Treatment Protocol for Opioid Use Disorder Using Suboxone (Buprenorphine)
Medication-assisted treatment (MAT) with Suboxone (buprenorphine/naloxone) combined with behavioral therapies is the most effective approach for treating opioid use disorder and should be offered as first-line therapy to reduce mortality and improve quality of life. 1
Initial Assessment and Diagnosis
- Evaluate patients for opioid use disorder using DSM-5 criteria (requires at least 2 of 11 defined criteria occurring within a year)

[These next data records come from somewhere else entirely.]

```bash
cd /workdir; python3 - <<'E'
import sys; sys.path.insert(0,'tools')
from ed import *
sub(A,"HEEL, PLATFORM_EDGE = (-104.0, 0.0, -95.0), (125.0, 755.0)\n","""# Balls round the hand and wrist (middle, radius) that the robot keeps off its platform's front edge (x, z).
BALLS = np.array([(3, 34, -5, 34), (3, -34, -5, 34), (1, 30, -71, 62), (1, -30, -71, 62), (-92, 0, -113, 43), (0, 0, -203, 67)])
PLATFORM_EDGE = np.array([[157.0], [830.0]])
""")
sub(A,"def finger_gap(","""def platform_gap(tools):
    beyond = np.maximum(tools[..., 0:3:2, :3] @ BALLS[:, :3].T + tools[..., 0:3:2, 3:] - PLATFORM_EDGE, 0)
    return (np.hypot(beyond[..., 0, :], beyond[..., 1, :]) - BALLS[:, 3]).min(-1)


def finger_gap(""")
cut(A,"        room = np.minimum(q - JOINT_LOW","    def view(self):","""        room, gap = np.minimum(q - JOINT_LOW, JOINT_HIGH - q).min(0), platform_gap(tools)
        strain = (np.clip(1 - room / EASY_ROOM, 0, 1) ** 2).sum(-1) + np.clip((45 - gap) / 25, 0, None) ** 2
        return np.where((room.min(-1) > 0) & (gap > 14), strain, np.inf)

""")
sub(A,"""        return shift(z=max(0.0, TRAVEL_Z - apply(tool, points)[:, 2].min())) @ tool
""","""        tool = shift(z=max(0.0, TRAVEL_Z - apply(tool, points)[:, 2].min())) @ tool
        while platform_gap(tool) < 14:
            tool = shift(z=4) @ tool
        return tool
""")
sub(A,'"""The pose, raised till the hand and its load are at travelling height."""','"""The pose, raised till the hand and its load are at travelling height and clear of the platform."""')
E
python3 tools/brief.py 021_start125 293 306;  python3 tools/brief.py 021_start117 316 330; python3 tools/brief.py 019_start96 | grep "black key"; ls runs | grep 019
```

- Screen for risk factors for overdose or complications
- Assess for concurrent substance use, particularly benzodiazepines which can increase risk of respiratory depression
Medication Selection
- Buprenorphine/naloxone (Suboxone) is the preferred formulation for most patients due to its safety features that prevent misuse 2, 1
- For pregnant women, use buprenorphine without naloxone 2, 1
- Alternative options include methadone (requires federally regulated program) or naltrexone (for highly motivated patients who can maintain abstinence during induction)
Induction Protocol
Patient preparation:
- Patient should be in mild-moderate withdrawal (typically 12-24 hours since last opioid use)
- Verify withdrawal using objective scales (e.g., COWS score >8)
Initial dosing:
- First dose: 2-4mg sublingual buprenorphine/naloxone
- Wait 1-2 hours to assess response
- Additional 2-4mg if withdrawal symptoms persist
- Maximum Day 1 dose: 8-12mg
Day 2 and beyond:
- Start with previous day's total dose
- Increase by 2-4mg increments as needed
- Target dose: 16mg daily (range 4-24mg based on individual response)
Maintenance Treatment
- Long-term or maintenance treatment is strongly indicated rather than brief treatment periods 2, 1
- Brief detoxification alone is associated with high relapse rates and increased mortality 2, 1
- Typical maintenance dose: 16mg daily (range 8-24mg)
- Frequency: Daily dosing initially, with potential for less frequent dosing (every 2-3 days) in stable patients
Behavioral Component
- Combine medication with behavioral therapies to enhance effectiveness 1
- Recommended approaches:
- Cognitive-behavioral therapy
- Contingency management
- Relapse prevention strategies
- Motivational enhancement therapy
- Regular counseling sessions (individual or group)
Monitoring Protocol
- Frequent visits initially (weekly for first month)
- Monthly visits once stable
- Urine drug testing to verify adherence and detect other substance use
- Review prescription drug monitoring program data
- Assess for side effects, cravings, and withdrawal symptoms
- Monitor for diversion risk
Treatment Duration
- Evidence strongly supports indefinite maintenance treatment 2, 1
- Discontinuation of pharmacotherapy significantly increases risk of relapse and death
- If discontinuation is necessary, implement slow taper (reduce dose by 10-25% every 1-2 weeks)
Special Considerations
- Concurrent benzodiazepine use: Avoid if possible due to increased risk of respiratory depression and death 2, 3
- Pregnancy: Use buprenorphine without naloxone 2, 1
- Adolescents: Treatment options may be limited by regulations, but buprenorphine is approved for patients 16+ years 1
- Pain management: May require higher or split dosing of buprenorphine or additional non-opioid pain management strategies
Common Pitfalls to Avoid
- Inadequate treatment duration: Brief detoxification alone leads to high relapse rates 1
- Failure to combine medications with behavioral approaches: Integrated treatment is more effective 1
- Stigma-based treatment limitations: Can prevent patients from accessing effective care 1
- Insufficient dosing: Underdosing leads to continued cravings and potential relapse
- Abrupt discontinuation: Increases risk of withdrawal and return to illicit opioid use
Effectiveness Measures
Studies demonstrate that Suboxone treatment can reduce:
- Heroin use and relapse rates 4
- Emergency room visits (by 23%) and hospitalizations (by 45%) 4
- Legal issues related to drug possession 4
- Mortality rates compared to no medication treatment 5
Buprenorphine treatment is most effective when patients remain in treatment for longer periods (>3 months) and receive regular counseling 4.
Note: Physicians must obtain a waiver from the Substance Abuse and Mental Health Services Administration (SAMHSA) to prescribe buprenorphine for opioid use disorder.